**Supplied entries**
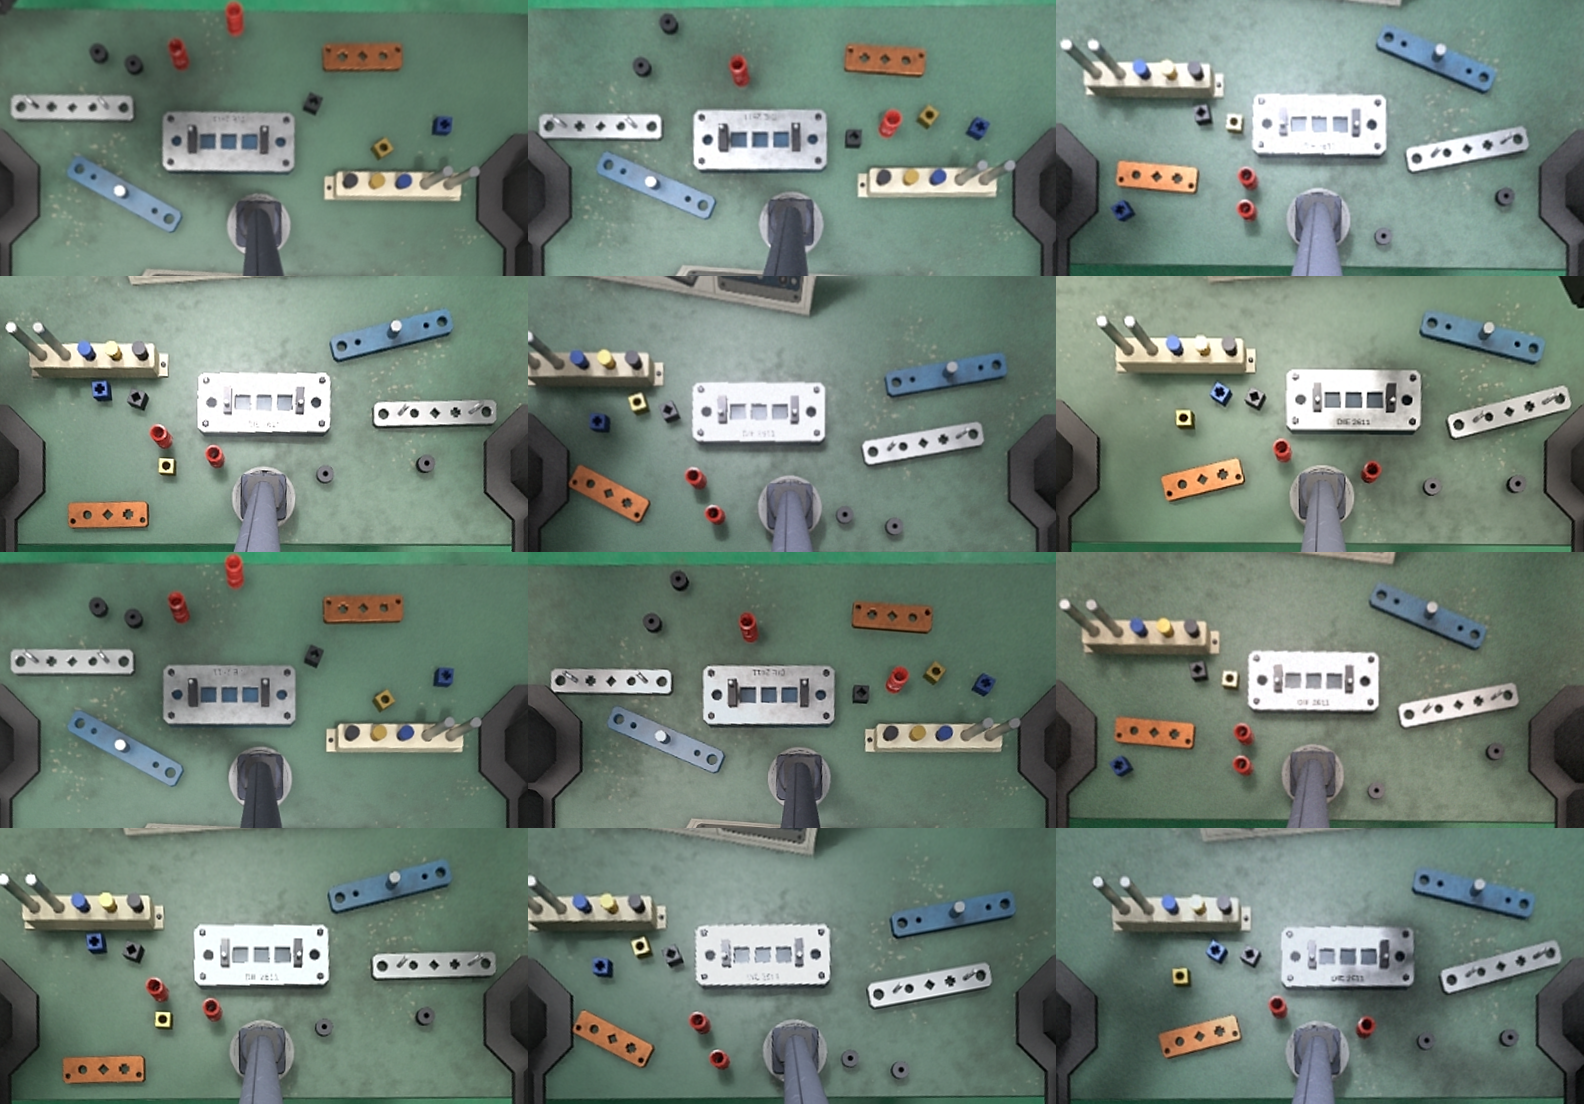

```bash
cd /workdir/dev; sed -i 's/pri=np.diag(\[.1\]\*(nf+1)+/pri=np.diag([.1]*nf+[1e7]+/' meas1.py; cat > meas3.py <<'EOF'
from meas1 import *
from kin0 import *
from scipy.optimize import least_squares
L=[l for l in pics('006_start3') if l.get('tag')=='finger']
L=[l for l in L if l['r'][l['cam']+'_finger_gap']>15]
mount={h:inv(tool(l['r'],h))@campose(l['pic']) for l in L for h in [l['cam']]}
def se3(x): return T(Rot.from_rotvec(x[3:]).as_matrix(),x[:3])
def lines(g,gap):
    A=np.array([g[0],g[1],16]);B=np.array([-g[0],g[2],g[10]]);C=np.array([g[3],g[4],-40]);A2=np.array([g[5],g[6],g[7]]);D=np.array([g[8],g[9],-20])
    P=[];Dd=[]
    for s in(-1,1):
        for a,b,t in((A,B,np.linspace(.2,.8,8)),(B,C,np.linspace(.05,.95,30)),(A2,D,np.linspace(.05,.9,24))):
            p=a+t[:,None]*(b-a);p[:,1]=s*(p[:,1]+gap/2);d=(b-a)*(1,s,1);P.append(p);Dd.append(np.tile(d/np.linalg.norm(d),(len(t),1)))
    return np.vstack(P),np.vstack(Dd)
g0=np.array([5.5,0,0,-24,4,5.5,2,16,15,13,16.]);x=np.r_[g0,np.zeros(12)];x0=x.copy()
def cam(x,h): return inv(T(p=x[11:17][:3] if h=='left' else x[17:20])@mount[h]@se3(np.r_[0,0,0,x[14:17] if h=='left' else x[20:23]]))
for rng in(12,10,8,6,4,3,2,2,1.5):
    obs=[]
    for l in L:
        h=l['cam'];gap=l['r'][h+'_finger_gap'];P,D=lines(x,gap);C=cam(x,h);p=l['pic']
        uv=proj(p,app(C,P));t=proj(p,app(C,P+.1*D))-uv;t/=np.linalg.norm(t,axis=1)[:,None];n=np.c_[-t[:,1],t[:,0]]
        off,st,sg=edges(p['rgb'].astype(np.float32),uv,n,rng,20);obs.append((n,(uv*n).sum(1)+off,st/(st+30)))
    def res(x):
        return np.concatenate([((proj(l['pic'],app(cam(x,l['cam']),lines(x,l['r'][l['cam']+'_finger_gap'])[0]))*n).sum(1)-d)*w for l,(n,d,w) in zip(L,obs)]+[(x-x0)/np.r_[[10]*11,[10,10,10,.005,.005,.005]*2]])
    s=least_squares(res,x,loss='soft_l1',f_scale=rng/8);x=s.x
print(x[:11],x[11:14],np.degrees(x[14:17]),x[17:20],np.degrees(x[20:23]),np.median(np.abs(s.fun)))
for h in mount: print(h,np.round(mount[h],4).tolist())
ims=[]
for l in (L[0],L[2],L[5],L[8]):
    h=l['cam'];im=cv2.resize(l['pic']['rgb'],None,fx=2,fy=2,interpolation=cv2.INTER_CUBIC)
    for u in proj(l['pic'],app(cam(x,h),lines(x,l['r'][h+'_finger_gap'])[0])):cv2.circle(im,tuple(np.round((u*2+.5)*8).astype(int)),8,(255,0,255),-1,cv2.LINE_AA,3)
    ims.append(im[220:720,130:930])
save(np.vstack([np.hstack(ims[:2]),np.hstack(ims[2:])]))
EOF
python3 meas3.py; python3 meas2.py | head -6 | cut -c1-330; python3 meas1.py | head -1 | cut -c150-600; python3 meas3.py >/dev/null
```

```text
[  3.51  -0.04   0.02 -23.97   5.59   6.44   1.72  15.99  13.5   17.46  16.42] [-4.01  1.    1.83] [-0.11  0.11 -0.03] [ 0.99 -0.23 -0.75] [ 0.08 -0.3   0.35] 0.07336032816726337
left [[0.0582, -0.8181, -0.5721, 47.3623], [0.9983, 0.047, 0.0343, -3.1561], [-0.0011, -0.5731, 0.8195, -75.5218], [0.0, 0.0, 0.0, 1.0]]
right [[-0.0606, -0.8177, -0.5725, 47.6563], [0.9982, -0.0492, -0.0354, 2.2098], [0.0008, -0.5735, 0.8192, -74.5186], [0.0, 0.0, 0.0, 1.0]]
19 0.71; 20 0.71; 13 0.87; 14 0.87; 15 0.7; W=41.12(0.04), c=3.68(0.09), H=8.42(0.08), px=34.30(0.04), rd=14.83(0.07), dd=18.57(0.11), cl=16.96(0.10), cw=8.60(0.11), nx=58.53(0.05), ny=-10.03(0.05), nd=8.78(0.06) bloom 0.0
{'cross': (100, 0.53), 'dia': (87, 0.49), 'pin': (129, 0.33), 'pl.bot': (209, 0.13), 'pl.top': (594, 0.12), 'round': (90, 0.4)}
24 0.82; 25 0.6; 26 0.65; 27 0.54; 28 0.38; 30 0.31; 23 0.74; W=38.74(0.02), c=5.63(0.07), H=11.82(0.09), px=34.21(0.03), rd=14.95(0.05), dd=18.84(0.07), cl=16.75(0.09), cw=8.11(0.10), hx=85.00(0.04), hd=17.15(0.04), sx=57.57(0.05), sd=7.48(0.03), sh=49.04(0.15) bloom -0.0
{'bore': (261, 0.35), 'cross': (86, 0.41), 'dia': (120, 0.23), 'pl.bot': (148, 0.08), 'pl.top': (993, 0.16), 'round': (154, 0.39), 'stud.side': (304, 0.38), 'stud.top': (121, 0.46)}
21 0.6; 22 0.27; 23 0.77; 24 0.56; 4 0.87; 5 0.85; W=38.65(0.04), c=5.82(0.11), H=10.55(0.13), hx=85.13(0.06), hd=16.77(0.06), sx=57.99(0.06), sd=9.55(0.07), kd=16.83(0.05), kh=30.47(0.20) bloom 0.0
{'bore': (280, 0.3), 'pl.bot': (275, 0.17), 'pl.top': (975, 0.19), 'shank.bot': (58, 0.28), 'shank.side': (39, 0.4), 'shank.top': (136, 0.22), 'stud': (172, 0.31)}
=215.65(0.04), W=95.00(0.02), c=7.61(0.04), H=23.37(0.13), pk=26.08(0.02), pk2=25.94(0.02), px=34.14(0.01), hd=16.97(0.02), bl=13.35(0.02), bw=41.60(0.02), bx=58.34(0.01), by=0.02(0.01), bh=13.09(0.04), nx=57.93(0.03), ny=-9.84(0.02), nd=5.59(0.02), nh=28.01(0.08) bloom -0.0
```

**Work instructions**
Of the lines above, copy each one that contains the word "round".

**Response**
for h in mount: print(h,np.round(mount[h],4).tolist())
    for u in proj(l['pic'],app(cam(x,h),lines(x,l['r'][h+'_finger_gap'])[0])):cv2.circle(im,tuple(np.round((u*2+.5)*8).astype(int)),8,(255,0,255),-1,cv2.LINE_AA,3)
{'cross': (100, 0.53), 'dia': (87, 0.49), 'pin': (129, 0.33), 'pl.bot': (209, 0.13), 'pl.top': (594, 0.12), 'round': (90, 0.4)}
{'bore': (261, 0.35), 'cross': (86, 0.41), 'dia': (120, 0.23), 'pl.bot': (148, 0.08), 'pl.top': (993, 0.16), 'round': (154, 0.39), 'stud.side': (304, 0.38), 'stud.top': (121, 0.46)}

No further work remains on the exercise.